Disabled
groups press agenda
Mar. 10, 2003
ERIKA
ROSENBERG
O-D Albany bureau
As
a half-dozen people in wheelchairs rolled into a second-floor
office of the state Capitol, the receptionist behind
the desk stiffened.
"Do
you think you could move back into the hallway? It's
a little crowded," she said to activists from Rochester
and New York City here to protest policies of Gov. George
Pataki.
"We're
fine," said Bruce Darling, a leader of the group,
whose members insisted upon a meeting with a Pataki
administration official.
"Mark
will meet with you, but he can't meet with you right
now," said the receptionist, who would not give
her name. "You're giving me a hard time. You're
trying to intimidate me. We went through this last year."
Then,
the protesters turned up their volume. "What do
you want?" they shouted. "A meeting. When
do you want it? Now."
Within
20 minutes, the protesters got what they came for --
a meeting with Mark Kissinger from Pataki's staff.
That
story has played out several times over the past two
years, as disabled people have banded together with
people with AIDS and mental illness and used confrontational
tactics rare in Albany.
The
unusually tight coalition has won not only attention
to its causes but also legislative victories, securing
a new program to help disabled people work without losing
their government health benefits, for example.
Now,
members of the groups are angry that their successes
seem to be slipping away.
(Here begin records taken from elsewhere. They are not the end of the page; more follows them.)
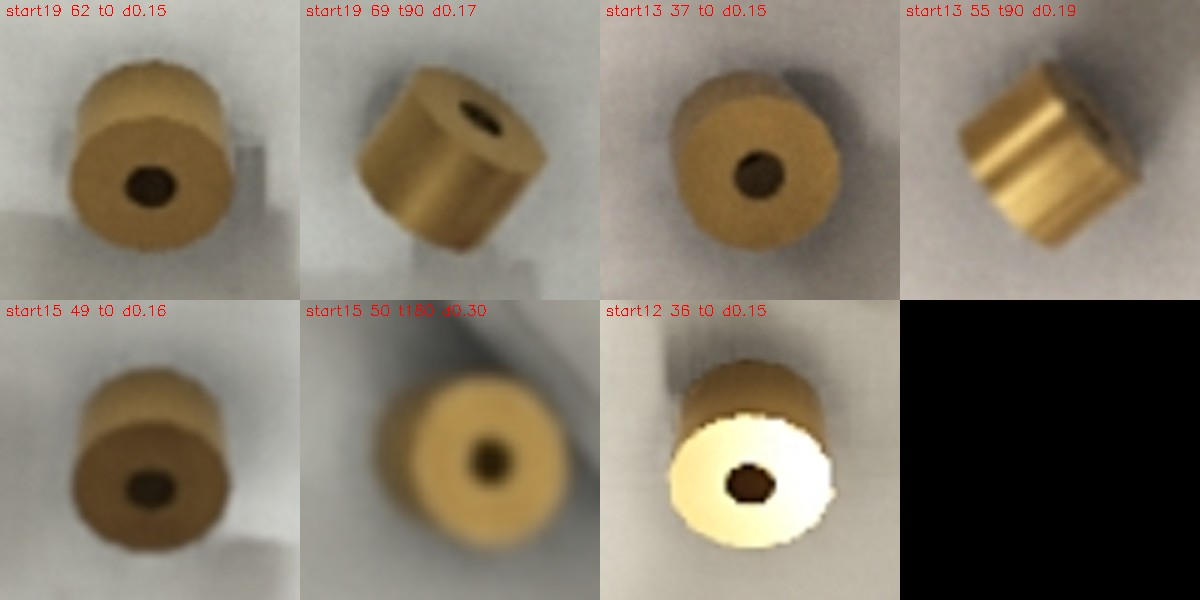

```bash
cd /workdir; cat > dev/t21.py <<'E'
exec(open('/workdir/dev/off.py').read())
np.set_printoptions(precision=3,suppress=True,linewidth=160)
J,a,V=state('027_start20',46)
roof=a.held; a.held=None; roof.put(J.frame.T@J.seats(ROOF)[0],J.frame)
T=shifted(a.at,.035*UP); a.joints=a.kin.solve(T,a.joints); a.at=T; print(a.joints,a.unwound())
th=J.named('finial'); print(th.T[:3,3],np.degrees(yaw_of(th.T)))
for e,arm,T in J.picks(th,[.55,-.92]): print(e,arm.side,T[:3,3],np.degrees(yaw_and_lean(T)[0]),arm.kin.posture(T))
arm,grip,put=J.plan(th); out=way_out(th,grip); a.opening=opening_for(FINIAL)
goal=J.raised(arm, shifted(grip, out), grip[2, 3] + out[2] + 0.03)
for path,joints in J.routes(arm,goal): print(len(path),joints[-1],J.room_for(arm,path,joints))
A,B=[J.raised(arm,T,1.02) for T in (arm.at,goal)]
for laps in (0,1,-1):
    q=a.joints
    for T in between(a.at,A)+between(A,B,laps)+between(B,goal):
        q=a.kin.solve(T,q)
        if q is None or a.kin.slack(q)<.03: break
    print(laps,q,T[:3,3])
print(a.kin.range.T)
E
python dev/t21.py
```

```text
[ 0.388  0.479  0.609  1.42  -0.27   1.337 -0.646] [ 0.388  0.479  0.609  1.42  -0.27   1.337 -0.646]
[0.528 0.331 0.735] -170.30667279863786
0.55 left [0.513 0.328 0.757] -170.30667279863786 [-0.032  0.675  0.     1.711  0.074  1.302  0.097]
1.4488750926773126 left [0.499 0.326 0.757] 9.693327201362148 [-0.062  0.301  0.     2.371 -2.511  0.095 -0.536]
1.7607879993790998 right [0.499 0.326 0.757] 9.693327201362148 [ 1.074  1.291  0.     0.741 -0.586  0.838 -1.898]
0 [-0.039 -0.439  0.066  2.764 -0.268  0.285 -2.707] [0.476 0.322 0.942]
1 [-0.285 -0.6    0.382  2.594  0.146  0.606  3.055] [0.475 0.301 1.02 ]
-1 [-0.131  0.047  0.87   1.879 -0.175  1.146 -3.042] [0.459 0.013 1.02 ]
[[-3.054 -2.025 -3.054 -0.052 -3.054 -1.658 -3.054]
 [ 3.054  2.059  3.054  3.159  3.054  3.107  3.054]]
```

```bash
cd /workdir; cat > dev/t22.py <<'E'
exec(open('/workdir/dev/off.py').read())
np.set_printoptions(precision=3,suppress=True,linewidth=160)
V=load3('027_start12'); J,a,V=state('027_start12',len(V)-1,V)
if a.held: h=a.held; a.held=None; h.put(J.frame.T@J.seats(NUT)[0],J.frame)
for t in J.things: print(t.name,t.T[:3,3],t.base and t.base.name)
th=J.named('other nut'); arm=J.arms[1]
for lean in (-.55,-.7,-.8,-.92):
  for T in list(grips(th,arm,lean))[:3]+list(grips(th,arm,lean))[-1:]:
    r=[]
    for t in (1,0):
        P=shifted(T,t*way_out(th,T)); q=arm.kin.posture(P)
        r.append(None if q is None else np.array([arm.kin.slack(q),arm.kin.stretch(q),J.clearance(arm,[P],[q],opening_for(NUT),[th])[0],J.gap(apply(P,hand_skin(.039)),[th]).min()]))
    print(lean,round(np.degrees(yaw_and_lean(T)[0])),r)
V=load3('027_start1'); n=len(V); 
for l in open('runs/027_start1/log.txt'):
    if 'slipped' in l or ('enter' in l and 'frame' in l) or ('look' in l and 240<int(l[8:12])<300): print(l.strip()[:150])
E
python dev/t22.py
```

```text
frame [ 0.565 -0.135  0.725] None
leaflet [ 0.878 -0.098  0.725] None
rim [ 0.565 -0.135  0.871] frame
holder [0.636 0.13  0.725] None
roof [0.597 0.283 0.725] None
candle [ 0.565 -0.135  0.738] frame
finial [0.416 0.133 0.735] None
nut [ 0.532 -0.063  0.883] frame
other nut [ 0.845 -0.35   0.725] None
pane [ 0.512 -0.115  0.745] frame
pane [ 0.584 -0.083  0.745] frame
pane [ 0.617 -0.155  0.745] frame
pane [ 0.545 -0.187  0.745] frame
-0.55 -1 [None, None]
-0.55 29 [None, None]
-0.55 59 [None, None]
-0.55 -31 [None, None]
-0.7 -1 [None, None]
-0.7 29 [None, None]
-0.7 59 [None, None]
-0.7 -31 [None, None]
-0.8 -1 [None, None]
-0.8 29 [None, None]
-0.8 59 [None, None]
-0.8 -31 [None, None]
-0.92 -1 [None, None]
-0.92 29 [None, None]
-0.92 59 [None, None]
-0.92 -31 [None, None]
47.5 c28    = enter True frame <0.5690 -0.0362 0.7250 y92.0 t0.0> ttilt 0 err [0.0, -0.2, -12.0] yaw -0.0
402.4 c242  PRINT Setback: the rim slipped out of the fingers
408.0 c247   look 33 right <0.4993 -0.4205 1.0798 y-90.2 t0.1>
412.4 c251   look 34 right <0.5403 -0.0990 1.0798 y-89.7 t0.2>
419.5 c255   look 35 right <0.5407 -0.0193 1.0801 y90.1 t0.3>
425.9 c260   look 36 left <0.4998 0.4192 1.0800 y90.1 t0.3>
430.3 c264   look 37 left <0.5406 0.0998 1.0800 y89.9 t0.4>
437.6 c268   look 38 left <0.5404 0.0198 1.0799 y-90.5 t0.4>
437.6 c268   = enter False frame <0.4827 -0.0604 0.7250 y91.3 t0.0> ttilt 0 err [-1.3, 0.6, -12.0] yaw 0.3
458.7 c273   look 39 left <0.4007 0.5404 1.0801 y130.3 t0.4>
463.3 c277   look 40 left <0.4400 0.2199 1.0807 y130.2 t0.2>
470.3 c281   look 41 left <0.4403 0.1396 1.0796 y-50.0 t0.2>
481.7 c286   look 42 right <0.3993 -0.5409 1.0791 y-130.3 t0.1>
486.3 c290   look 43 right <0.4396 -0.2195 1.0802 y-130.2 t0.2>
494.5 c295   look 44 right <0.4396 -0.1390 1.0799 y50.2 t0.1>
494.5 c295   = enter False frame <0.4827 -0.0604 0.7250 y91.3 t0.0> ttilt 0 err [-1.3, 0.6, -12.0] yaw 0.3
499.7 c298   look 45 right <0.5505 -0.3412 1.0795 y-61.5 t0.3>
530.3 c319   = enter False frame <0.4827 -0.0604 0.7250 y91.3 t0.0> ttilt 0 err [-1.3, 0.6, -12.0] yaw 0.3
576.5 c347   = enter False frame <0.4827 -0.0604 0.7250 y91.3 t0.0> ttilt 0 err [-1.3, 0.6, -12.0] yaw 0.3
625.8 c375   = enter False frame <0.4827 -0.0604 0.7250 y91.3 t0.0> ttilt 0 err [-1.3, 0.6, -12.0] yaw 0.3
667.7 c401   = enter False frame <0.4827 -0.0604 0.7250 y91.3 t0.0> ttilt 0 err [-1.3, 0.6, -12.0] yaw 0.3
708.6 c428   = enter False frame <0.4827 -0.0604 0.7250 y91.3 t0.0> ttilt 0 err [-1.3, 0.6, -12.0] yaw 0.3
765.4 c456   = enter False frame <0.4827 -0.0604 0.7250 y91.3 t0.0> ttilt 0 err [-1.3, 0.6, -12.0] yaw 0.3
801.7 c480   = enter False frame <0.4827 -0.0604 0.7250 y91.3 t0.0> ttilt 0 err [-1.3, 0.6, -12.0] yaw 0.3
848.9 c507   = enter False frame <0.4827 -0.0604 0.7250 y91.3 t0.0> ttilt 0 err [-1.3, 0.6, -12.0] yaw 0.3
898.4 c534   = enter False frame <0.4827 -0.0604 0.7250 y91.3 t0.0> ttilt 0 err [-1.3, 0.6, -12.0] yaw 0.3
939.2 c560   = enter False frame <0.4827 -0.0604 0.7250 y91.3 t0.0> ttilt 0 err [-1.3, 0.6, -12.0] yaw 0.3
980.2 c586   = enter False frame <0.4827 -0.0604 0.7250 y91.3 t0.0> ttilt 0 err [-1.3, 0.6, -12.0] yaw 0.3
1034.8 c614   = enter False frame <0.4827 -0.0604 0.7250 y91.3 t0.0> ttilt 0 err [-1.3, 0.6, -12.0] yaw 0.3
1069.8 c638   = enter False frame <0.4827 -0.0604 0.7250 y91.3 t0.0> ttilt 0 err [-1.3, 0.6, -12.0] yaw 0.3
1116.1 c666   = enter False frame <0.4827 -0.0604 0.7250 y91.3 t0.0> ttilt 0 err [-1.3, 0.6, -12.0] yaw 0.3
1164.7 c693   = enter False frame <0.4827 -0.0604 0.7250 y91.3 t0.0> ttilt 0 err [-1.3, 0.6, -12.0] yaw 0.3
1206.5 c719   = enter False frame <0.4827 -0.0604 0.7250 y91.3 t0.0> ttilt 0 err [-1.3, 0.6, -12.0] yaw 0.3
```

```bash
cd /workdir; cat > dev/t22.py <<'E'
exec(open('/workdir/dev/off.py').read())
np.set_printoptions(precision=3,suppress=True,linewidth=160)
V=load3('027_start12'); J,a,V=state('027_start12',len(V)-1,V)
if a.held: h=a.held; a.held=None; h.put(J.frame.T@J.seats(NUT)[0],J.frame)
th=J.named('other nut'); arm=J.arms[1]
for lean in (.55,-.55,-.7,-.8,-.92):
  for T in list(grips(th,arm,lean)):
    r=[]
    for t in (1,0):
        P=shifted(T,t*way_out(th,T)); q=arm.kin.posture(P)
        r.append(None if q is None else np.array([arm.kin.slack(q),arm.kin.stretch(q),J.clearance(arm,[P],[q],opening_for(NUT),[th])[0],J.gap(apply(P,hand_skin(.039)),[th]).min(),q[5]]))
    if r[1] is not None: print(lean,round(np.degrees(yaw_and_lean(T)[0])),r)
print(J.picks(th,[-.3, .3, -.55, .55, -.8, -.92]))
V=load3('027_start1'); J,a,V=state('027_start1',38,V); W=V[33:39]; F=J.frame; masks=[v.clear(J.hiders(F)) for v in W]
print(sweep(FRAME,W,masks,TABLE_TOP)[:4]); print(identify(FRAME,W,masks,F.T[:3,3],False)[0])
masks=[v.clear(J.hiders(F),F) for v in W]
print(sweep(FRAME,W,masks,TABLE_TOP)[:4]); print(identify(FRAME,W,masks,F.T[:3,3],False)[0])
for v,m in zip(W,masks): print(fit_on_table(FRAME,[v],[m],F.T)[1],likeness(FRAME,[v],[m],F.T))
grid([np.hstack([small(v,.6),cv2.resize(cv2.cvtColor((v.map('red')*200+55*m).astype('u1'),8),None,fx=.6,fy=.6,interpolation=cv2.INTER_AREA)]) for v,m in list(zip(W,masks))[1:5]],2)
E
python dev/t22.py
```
The start of the new health
program has been delayed indefinitely. Pataki proposed
changes they say would weaken a law the groups successfully
pushed for in 2002 to get more disabled people out of
institutions and into homes and apartments.
And,
in what many take as a particular affront, Pataki wants
to cut cash benefits to about 600,000 disabled and elderly
people to save $26 million toward closing an $11.5 billion
budget deficit.
Utica's
Resource Center for Independent Living Executive Director
Burt Danovitz said he isn't concerned about the agency's
funding as much as he is concerned about funding for
people with disabilities.
"Taking
away money from people with supplemental security income
is one of the worst budget proposals I can imagine,"
Danovitz said. "This just has to be reversed."
Most
of the people who use RCIL's services are living below
poverty level and can't afford additional cuts.
"The
disability community feels under attack," said
Michael Kink, organizer for Housing Works, which serves
people with AIDS and HIV. "They're taking money
away from our folks, not providing health-care security
and weakening plans to get people of nursing homes and
adult homes."
So
the groups, some of whose members have been arrested
in past protests, are preparing for an active spring.
"I
don't think this community will allow this to be much
more delayed," said Harvey Rosenthal, head of a
mental-health group, referring to the new health program.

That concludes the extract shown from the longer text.